Cri du Chat desbravou a cena eletrônica no país. Foi no começo da década, quando apenas os visionários antecipavam a onda techno que viria a sacudir a música jovem posteriormente. Os artistas nacionais e internacionais de seu catálogo mesclavam vestígios da vertente industrial e do pop etéreo revelando ainda um incipiente apelo para as pistas de dança.
O tom sombrio parecia predominar nos discos. É o que se ouve também em ‘‘Kiss My Arp’’ (Roadrunner), que inclui três faixas instrumentais e nove composições cantadas, a maioria em parceria com o produtor e engenheiro de som David Morley.

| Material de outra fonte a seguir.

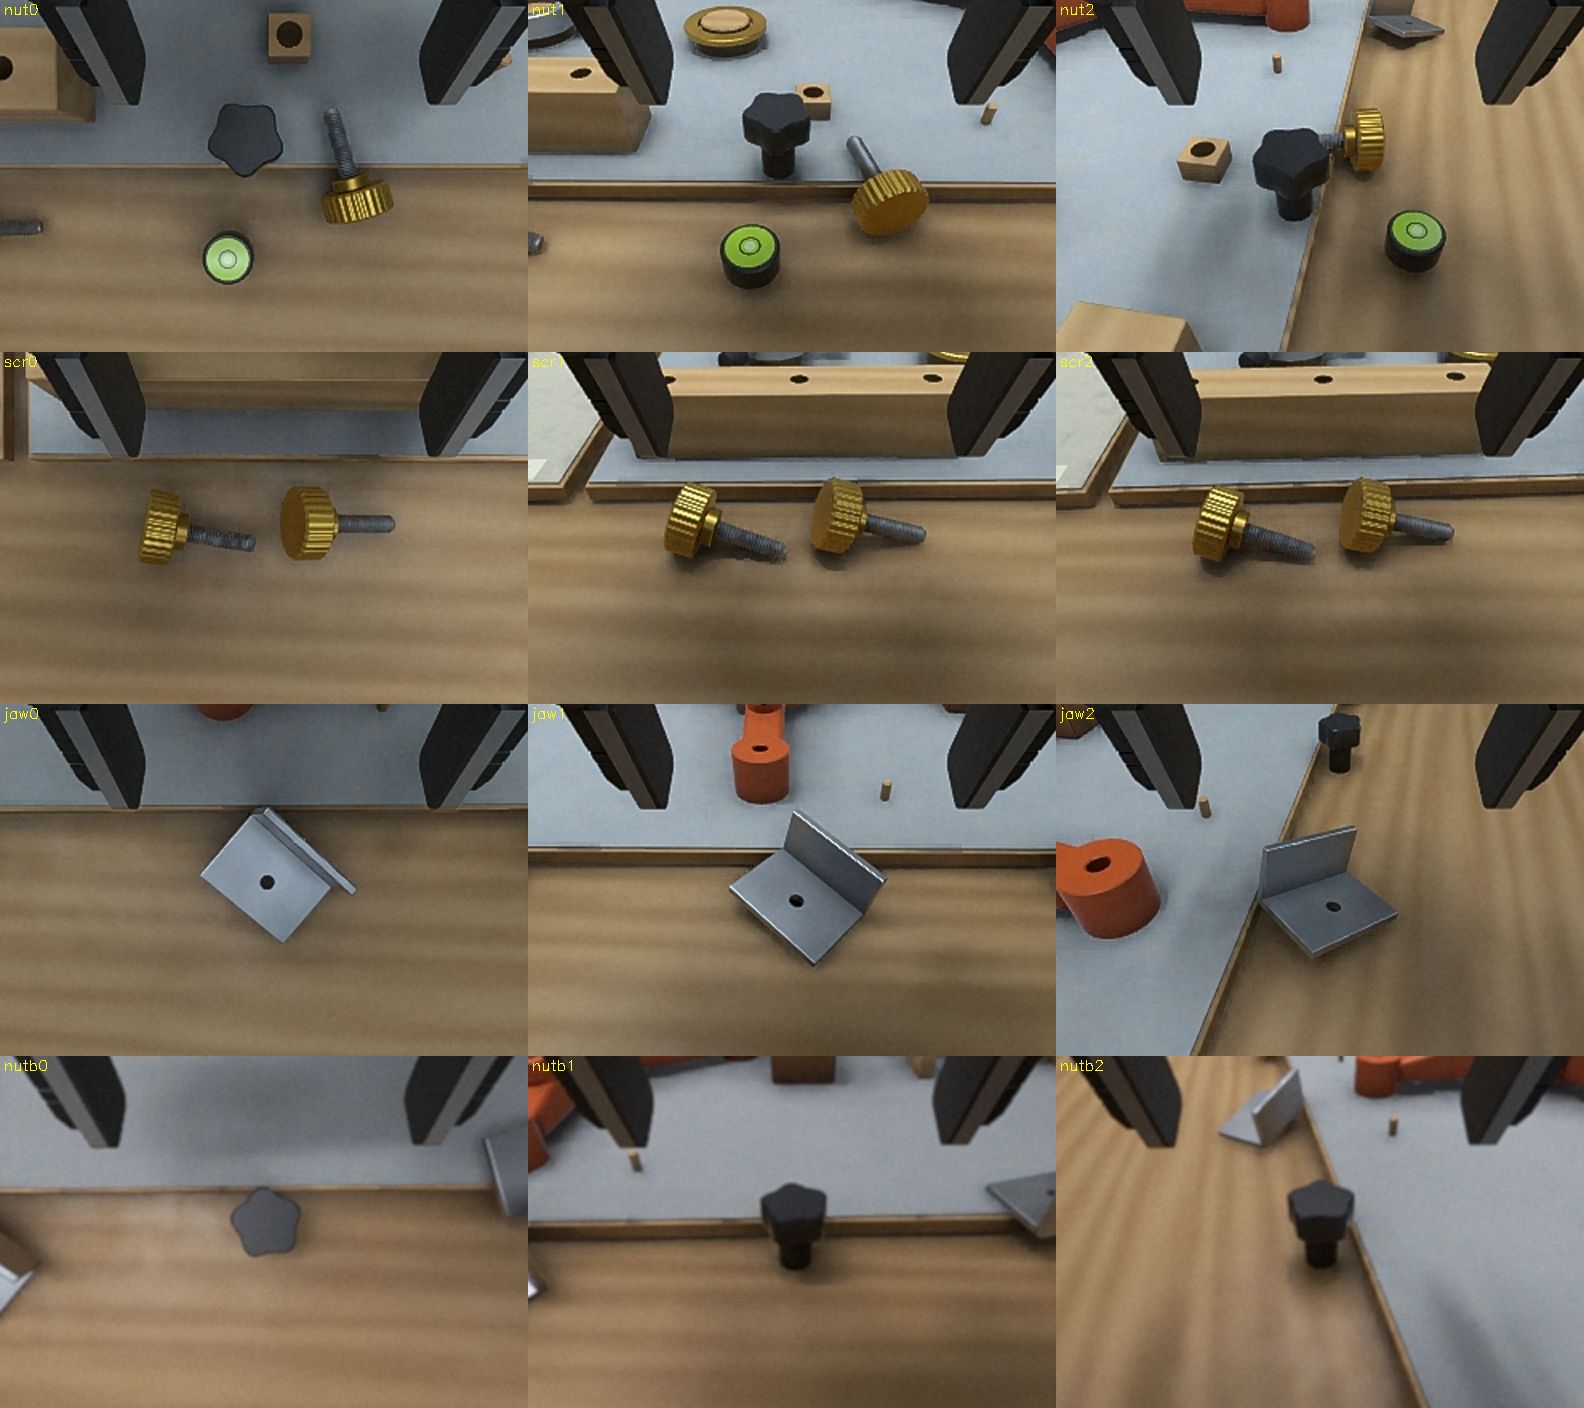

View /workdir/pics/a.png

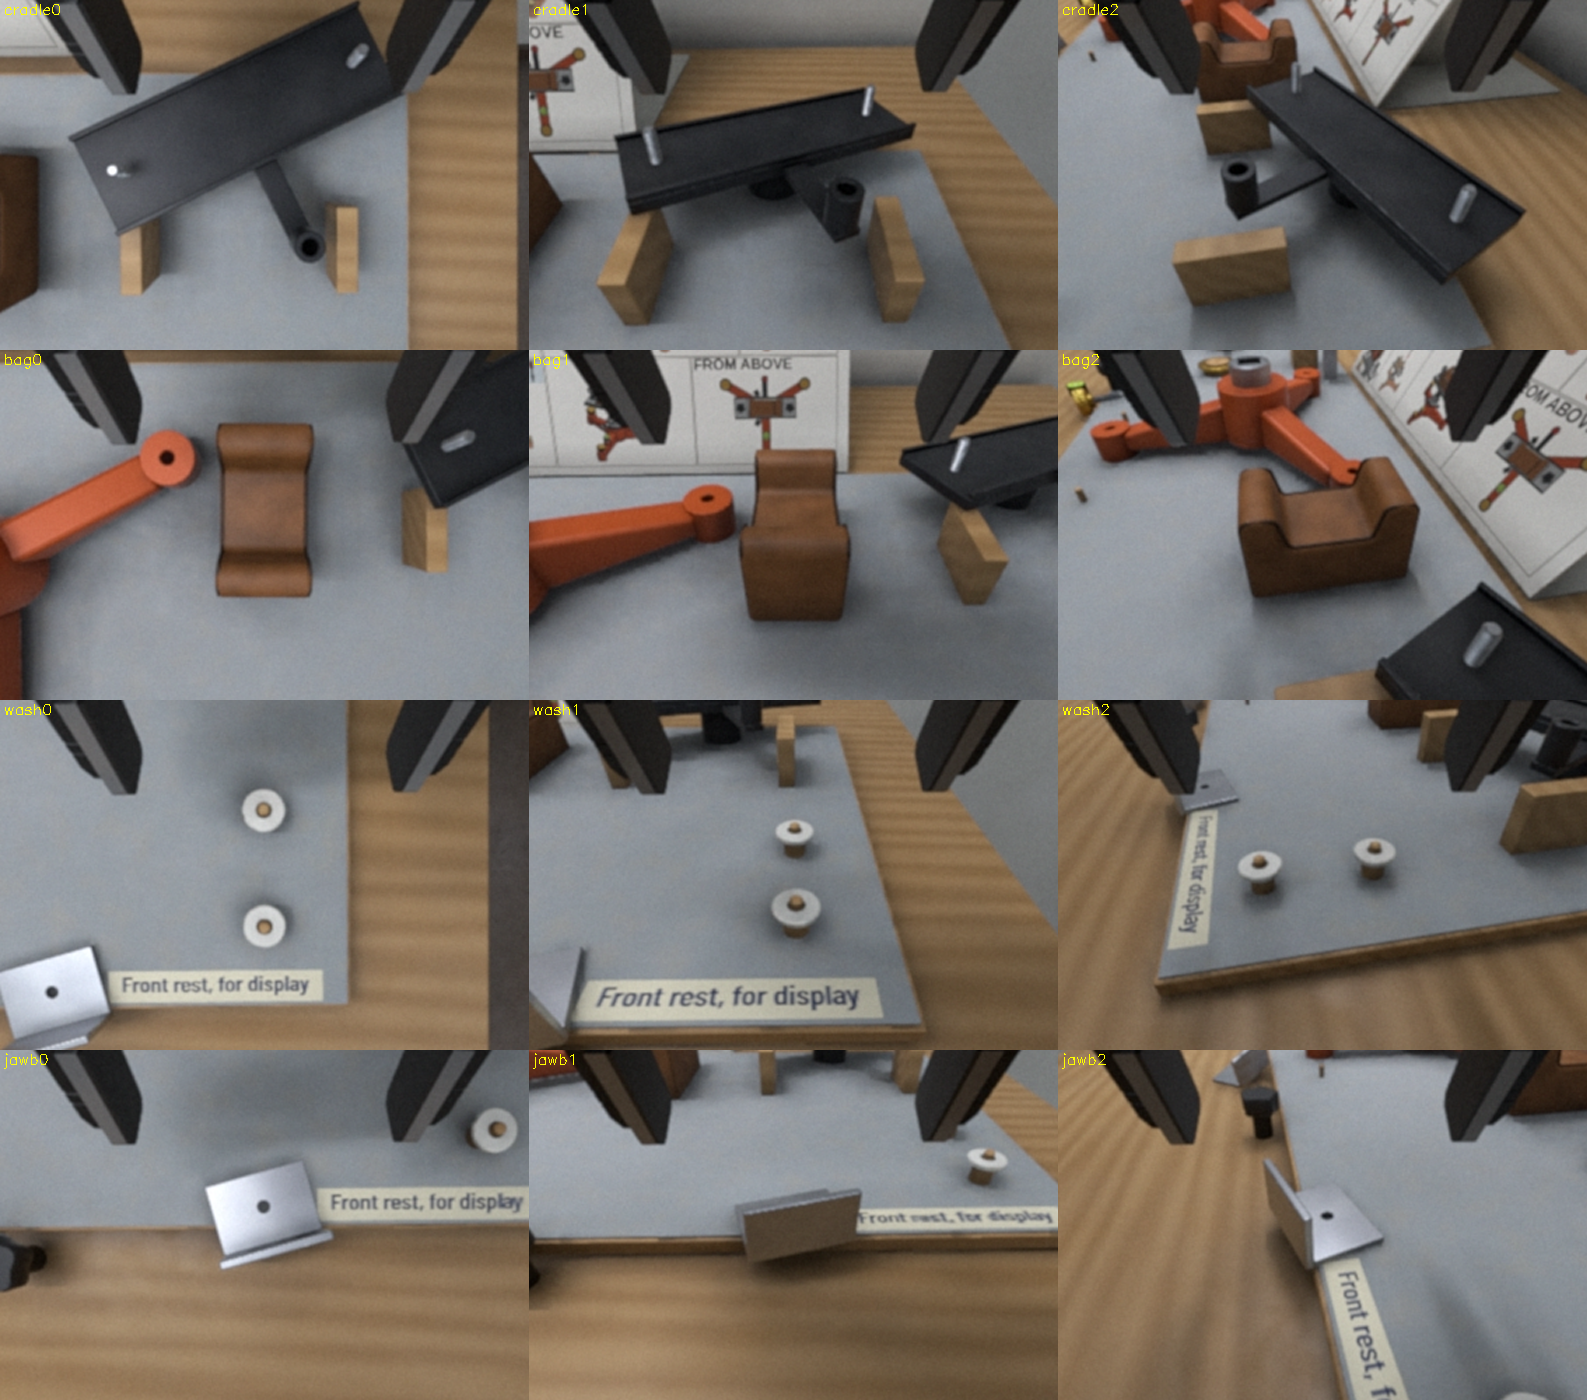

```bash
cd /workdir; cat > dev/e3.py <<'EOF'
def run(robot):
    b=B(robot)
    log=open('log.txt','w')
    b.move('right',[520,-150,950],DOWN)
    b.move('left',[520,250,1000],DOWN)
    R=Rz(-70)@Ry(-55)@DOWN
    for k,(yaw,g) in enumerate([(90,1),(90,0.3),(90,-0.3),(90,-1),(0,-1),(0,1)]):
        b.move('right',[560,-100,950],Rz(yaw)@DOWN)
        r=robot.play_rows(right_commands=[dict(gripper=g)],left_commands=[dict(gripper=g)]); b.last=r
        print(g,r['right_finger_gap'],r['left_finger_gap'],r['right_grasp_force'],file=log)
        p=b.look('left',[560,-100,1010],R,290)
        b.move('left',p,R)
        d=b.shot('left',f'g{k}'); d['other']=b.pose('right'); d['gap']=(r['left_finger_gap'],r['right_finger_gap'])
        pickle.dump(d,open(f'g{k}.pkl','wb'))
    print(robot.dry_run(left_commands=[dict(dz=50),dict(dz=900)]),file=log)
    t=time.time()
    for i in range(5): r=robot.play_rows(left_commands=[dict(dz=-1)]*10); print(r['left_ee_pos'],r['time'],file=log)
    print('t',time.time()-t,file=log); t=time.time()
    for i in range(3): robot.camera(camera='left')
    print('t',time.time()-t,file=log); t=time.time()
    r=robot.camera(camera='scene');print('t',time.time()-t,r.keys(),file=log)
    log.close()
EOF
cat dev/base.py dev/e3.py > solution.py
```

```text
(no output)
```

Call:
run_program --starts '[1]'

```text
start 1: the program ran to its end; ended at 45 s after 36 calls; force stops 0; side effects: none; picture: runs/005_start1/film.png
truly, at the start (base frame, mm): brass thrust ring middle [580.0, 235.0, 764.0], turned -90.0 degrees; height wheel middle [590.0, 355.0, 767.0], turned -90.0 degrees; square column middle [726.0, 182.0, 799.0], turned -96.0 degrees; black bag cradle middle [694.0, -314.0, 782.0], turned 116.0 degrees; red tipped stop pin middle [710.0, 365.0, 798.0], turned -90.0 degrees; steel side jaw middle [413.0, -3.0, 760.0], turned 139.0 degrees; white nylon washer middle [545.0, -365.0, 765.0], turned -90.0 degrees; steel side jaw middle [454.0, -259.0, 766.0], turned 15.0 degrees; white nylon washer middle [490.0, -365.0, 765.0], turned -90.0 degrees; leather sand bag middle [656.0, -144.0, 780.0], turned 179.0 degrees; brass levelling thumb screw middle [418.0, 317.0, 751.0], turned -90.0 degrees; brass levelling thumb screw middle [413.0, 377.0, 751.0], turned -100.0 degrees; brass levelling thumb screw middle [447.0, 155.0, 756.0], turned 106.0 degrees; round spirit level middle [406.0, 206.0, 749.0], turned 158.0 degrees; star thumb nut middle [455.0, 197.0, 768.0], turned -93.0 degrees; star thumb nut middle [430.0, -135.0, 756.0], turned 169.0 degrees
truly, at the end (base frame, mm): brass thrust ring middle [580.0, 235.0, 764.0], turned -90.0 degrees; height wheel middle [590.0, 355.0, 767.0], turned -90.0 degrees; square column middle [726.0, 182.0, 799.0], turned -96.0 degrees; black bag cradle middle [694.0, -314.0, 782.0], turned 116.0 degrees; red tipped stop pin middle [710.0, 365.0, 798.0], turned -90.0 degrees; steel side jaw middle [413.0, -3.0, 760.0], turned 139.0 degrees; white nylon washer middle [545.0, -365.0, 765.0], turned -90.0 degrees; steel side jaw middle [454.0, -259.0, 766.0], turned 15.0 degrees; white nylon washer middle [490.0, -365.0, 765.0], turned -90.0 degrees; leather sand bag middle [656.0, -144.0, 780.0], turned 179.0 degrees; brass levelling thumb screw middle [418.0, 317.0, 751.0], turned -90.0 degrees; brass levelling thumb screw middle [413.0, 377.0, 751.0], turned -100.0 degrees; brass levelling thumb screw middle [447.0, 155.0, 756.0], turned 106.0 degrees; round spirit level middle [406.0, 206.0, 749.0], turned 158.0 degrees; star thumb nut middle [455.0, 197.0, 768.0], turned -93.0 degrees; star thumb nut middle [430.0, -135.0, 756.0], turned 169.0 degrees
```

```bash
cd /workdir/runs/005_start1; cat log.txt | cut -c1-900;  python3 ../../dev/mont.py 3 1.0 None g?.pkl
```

Andrea é uma colecionadora de discos de efeitos sonoros e sintetizadores antigos, dos quais extrai samples para suas peças góticas.
Chegou a gravar com a Orquestra Filarmônica de Londres. Faz música anti-rave. Seu cello em ‘‘Clutching At Straws’’ e ‘‘Sneeze’’ evoca cenas de filmes de terror. Em ‘‘Elementos of Style’’, lembra o trip hop de Massive Attack. Apesar de ser desconhecida por aqui, a moça atua há pelo menos uma década na cena eletrônica. Além dos projetos-solo, Andrea é uma requisitada produtora de remixes tendo já trabalhado para Ryuchi Sakamoto, The Orb, Steve Reich e Depeche Mode. ‘‘Kiss my Arp’’ é seu sinistro cartão-de-visitas.